Gregg Henry was familiar with Canadian playwright Morris Panych, exposed for the first time through a 2002 staging of his "Vigil" at Studio Theater in D.C. While in Toronto a few years ago, he purchased a number of plays to read; one of them was another Panych work titled "Girl in the Goldfish Bowl," a darkly comic family drama set during the Cuban Missile Crisis.
"Its sense of humor was wicked and wonderful at the same time. The situation was kind of painfully human but essentially absurd," said Henry. "I was drawn to it."
He was floored when Carolyn Griffin, producing artistic director for MetroStage, asked him to consider directing "Goldfish" this season. It wasn’t until Henry read the play again that he realized why the material spoke to him so powerfully.
"I suddenly realized that my mother left my father in 1962; the spring before the Cuban Missile Crisis. That gave it sort of a personal impact," he said.
Henry didn’t have a memory of it, but soon combed through old photographs to reconstruct those memories — such as one that featured him with his mother on a dock, not unlike the type found in the fictional shore village where the play is set.
Henry said for a play as emotionally and tonally intense as "Girl in the Goldfish Bowl," having that personal connection is essential for a director and his performers.
"Any play that’s about more than simply the lowest common denominator…if you don’t have a reason inside for doing the play, than you shouldn’t be doing the play."
"GIRL IN THE GOLDFISH BOWL" opened Sept. 13 at MetroStage, 1201 North Royal Street, and will run through Oct. 15. Performances are Wednesday, Thursday, Friday and Saturday at 8 p.m., and on Sunday at 3 and 7 p.m. Tickets are $35-40; call 703-548-9044 or visit www.metrostage.org for ticket information.
Griffin said this is the U.S. premiere for Panych’s play, made possible in part by the support of the Canadian Embassy and the Alexandria and Virginia Commissions for the Arts.
It’s also made possible through the talents of actress Susan Lynskey, who plays Iris — an adult actress playing a 10-year-old girl, the main character in the play.
"It’s liberating," said Lynskey, a Helen Hayes Award nominee for her performance in Laramie Project at Olney Theater, on portraying Iris. "The character is so inquisitive and so smart, so wise beyond her years. It’s a combination of the wisdom of a 30-year-old and the hope of a 10-year old."
As U.S. warships head to Havana, Iris’s parents are in a marital crisis and her pet goldfish — which she believes keeps the world on its axis — has died. On the day of its funeral, a mysterious man comes into the family’s life; a man Iris suspects could be a reincarnation of her expired pet.
That fantasy element combines with humor and bittersweet sadness for a work that shifts tones quickly.

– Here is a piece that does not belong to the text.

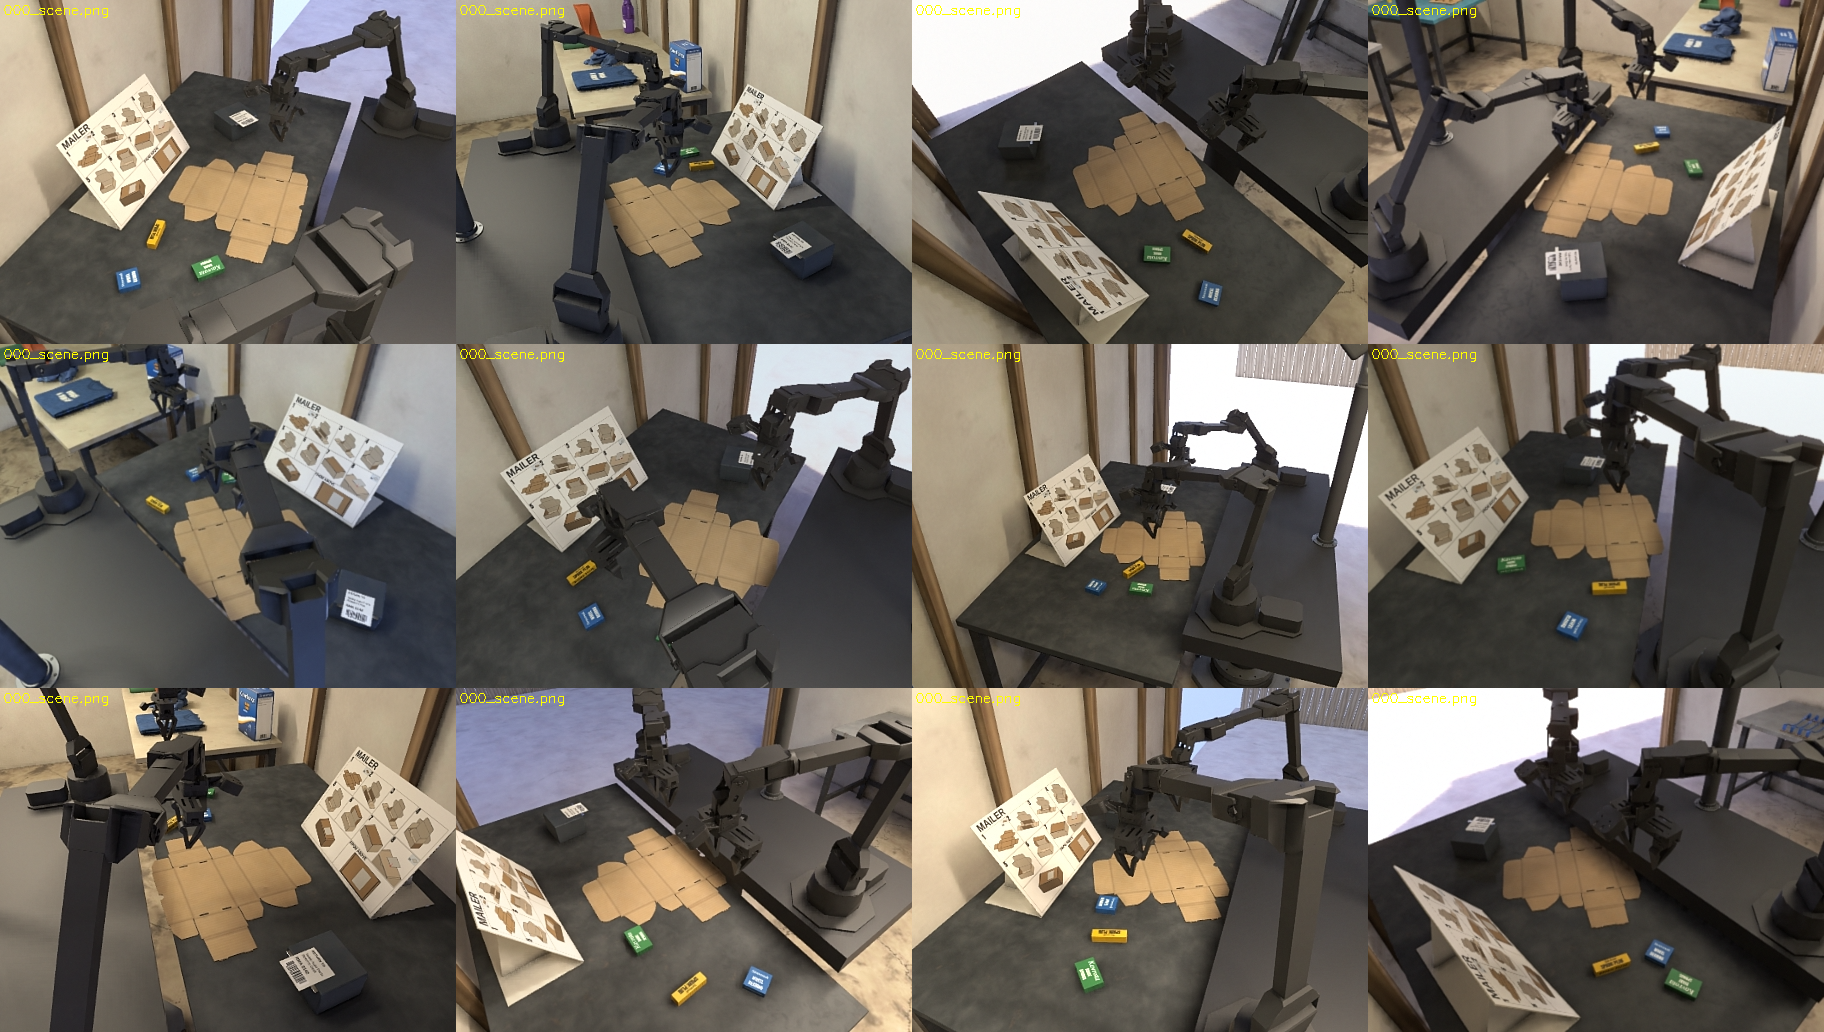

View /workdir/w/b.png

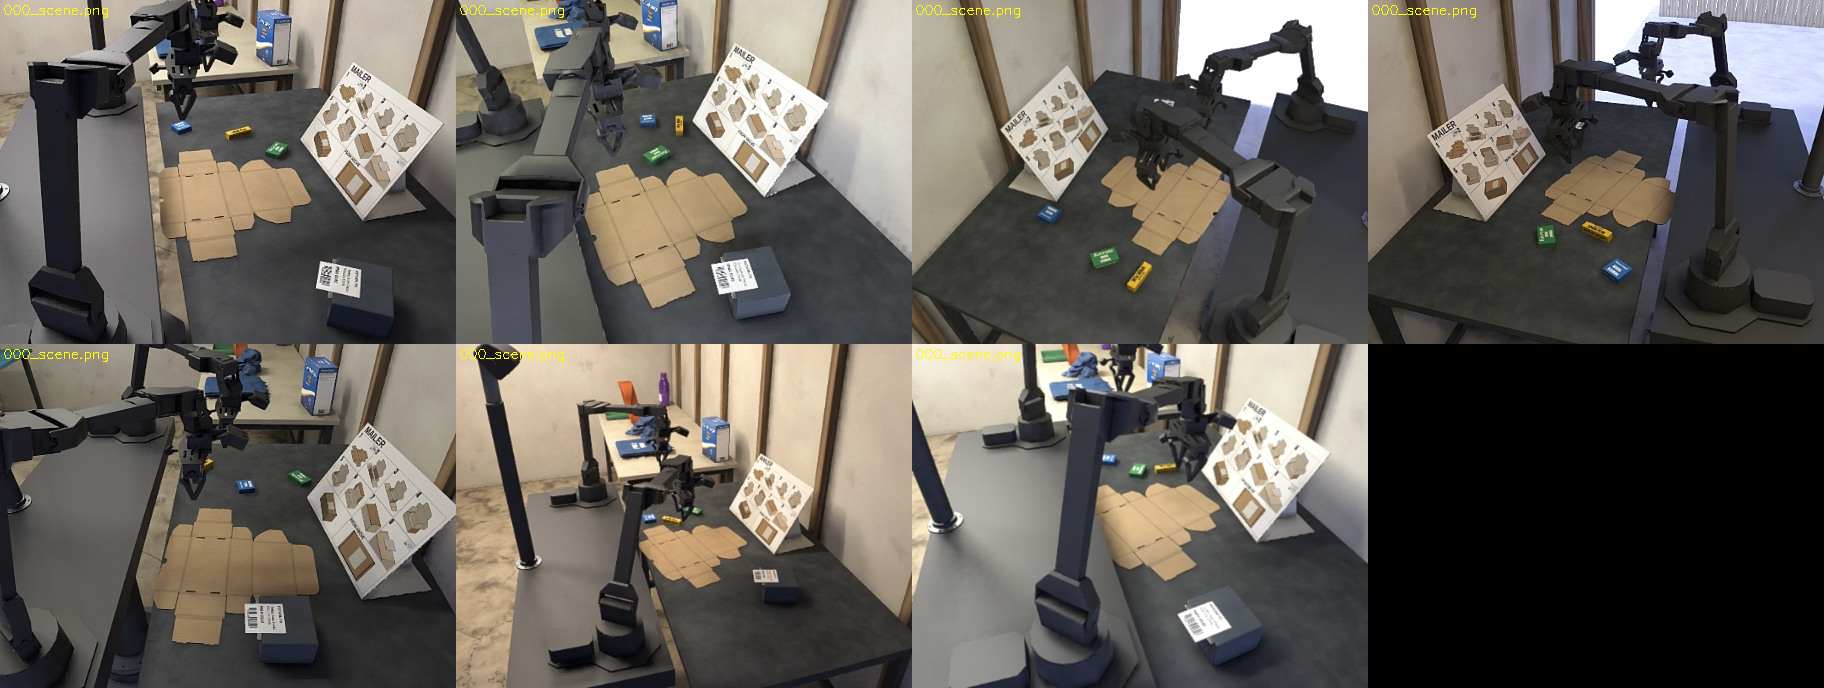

"That’s what’s so attractive to me, and will be to audiences — it goes from genre to genre to genre, sometimes in the space of three or four minutes. Part of it’s a fairy tale, part of it’s pure farce; part of it is just devastating domestic tragedy," said Henry.
"The challenge is to let it go from one to another; to let it slide into whatever’s happening and fulfill what the playwright is looking to do."
HENRY SAID LYNSKEY is an asset, since her performance as Iris holds the show together. But the work of Kathleen Coons as her mother; Michael Russotto as the mysterious stranger; Bobby Ross as her father; and Susan Ross as a family friend named Rose is just as essential.
"It’s not so much about [Lynskey] holding the stage on her own, because she doesn’t have to do that. The other four are all very, very potent talents. When you see actors at this skill level playing off of each other, it’s like a great musical ensemble," said Henry. "Combined, they have over 100 years experience on stage. You know you can get out of their way."
Working with Henry are designers Nicholas Vaughan (set), John Burkland (lighting), Williams Burns (sound) and Deb Sivigny (costumes); Elaine Randolph is the Equity stage manager. The director said they’re staging a play that goes beyond usual family drama fare.
"I don’t like domestic dramas that you might see on TV just as you’d see them in the theater. I’m not interested in that kind of theater," said Henry.
Neither is Lynskey, who relishes the play’s shifts from comedy to drama to even some political commentary.
"On the event of the Cuban Missile Crisis, it has to be political," she said. "But it feels like the real atomic war is within the family. It sets up this relationship that’s exploding. You have the world in crisis, a family in crisis, and this child trying to keep it all together, looking for the one thing that maybe could.
"How absurd is it that a goldfish could save the world?"